Fibro? Does Massages, Help or Hurt the situation?

Discussion in 'Fibromyalgia Main Forum' started by nannoc, May 31, 2011.

  1. nannoc

    nannoc New Member

    Is it better to get a Light massage or better to get a very hard massage? I need an answer, thanks.
  2. Jittle

    Jittle Member

    I say go with medium. Light is too light and does not do enough, and if they go hard you are sore for days after. Make sure you tell them where you trouble spots are so they spend more time there. I tend to go for the 80 minutes so they can spend time on the extra spots: The regular 50 minutes is just a once over of everything.

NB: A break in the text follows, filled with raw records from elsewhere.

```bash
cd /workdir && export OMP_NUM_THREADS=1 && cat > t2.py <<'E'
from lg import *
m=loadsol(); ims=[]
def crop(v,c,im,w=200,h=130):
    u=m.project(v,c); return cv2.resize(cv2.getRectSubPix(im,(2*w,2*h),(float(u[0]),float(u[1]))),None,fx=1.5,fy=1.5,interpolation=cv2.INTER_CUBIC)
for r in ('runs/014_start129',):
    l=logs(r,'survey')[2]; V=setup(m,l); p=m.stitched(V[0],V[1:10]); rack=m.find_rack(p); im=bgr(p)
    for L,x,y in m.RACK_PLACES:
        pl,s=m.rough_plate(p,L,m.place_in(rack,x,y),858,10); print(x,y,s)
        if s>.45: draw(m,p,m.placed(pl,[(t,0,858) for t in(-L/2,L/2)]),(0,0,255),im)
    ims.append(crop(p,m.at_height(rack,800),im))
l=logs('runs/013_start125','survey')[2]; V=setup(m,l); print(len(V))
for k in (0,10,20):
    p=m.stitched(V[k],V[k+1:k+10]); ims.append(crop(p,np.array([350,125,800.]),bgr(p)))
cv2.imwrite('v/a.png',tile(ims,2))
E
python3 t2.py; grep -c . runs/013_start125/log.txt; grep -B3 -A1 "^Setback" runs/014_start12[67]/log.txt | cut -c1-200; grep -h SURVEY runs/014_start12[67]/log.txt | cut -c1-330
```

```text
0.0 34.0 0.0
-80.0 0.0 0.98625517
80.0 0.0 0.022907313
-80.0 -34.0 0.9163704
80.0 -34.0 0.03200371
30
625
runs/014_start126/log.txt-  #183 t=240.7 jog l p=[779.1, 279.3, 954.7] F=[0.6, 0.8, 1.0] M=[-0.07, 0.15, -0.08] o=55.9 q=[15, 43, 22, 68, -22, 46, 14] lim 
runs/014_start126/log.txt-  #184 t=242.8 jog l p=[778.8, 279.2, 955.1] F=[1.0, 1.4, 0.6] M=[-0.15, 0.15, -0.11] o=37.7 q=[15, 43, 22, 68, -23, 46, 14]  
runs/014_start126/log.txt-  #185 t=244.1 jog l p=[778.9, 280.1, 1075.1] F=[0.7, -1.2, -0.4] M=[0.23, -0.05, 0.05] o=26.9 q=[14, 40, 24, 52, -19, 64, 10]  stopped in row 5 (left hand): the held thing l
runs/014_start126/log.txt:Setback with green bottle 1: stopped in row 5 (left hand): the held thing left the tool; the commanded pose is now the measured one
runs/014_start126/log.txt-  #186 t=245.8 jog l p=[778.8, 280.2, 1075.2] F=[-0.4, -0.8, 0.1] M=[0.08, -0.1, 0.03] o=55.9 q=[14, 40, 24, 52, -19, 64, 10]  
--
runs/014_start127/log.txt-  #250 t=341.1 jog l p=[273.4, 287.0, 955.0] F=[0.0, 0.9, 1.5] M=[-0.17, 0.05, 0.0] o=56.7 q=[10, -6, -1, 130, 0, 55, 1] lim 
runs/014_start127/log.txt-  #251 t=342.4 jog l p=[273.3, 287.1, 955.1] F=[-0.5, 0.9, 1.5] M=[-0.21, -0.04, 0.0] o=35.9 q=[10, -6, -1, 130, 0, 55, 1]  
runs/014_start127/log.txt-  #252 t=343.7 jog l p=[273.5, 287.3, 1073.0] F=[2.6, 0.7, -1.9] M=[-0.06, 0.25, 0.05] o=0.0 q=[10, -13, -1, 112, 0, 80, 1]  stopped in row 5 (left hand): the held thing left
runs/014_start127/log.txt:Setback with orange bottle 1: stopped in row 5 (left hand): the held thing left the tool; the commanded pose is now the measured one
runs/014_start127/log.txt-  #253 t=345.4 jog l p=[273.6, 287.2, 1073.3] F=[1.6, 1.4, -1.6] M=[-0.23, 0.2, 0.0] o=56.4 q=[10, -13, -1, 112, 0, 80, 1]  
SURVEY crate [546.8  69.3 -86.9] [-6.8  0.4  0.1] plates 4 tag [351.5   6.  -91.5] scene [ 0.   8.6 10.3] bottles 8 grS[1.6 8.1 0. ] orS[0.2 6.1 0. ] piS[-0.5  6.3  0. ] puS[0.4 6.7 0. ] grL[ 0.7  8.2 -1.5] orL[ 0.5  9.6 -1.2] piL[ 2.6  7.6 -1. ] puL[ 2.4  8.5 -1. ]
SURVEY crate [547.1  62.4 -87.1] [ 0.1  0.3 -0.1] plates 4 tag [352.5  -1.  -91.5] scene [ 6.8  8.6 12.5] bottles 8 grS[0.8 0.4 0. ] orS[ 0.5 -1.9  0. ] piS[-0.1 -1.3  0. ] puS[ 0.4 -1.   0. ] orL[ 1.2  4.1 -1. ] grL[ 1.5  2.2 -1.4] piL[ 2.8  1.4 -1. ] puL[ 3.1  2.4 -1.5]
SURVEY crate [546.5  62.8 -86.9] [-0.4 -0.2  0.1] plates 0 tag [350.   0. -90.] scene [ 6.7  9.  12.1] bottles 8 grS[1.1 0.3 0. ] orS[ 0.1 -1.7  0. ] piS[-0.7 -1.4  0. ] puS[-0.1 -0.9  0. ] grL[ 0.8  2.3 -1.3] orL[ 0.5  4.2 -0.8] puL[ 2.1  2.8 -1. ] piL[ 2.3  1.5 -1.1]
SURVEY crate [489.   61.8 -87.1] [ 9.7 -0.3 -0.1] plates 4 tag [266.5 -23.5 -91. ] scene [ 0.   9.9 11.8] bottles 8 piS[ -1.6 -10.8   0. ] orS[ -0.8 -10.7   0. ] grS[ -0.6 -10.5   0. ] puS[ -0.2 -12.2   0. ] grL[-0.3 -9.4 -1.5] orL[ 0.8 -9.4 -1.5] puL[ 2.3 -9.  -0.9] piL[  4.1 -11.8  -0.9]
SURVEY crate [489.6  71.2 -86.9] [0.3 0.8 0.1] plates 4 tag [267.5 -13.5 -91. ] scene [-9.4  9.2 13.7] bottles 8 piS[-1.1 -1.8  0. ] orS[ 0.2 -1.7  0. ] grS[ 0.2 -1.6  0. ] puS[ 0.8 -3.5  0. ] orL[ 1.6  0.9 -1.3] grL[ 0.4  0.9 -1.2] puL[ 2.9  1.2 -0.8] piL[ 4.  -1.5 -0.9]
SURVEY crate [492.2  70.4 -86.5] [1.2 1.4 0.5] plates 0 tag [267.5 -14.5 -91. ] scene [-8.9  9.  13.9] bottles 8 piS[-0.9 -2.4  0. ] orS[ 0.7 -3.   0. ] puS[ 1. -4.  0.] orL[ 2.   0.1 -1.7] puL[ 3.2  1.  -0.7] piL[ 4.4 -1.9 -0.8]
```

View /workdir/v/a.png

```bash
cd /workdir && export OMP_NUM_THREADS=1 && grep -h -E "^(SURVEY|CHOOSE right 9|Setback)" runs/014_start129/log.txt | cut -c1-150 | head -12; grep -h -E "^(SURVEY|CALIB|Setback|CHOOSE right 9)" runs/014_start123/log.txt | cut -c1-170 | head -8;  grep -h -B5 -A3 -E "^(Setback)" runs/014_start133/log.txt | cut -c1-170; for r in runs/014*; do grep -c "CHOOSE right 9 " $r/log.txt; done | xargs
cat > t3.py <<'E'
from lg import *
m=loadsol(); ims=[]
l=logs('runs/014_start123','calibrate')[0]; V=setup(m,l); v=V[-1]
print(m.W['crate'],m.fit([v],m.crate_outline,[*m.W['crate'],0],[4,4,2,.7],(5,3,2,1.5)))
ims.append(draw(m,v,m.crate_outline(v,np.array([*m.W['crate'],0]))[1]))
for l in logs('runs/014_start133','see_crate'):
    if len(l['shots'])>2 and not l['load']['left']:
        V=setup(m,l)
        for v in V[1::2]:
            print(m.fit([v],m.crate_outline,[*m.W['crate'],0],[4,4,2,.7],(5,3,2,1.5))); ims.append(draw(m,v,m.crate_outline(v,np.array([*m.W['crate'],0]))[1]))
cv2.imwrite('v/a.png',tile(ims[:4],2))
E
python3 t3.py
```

    Thanks for the post I totally forgot (the "fog") that a have a free massage coming to me :)
  3. Mikie

    Mikie Moderator

    Massage will break up the debris in our tender spots but unless one is taking the Guaifenesin, the debris will just settle into those spots again. Without the Guai, the debris cannot be excreted through the kidneys. I've had good success with the Guai but, like everything else, it doesn't work for everyone and it's not an easy treatment to stick with.

    Love, Mikie
  4. Chelz

    Chelz New Member

    Hi nannoc, I get regular massages at least one every 6 weeks, (I can't afford more than that) anyway, my massage therapist knows my body and she has many other patients who have fibro and ones who don't have fibro.

    She has to keep it very light for me and sometimes she forgets my condition and massages deep into the muscle, I usually jump and she knows she massaged too deep for me.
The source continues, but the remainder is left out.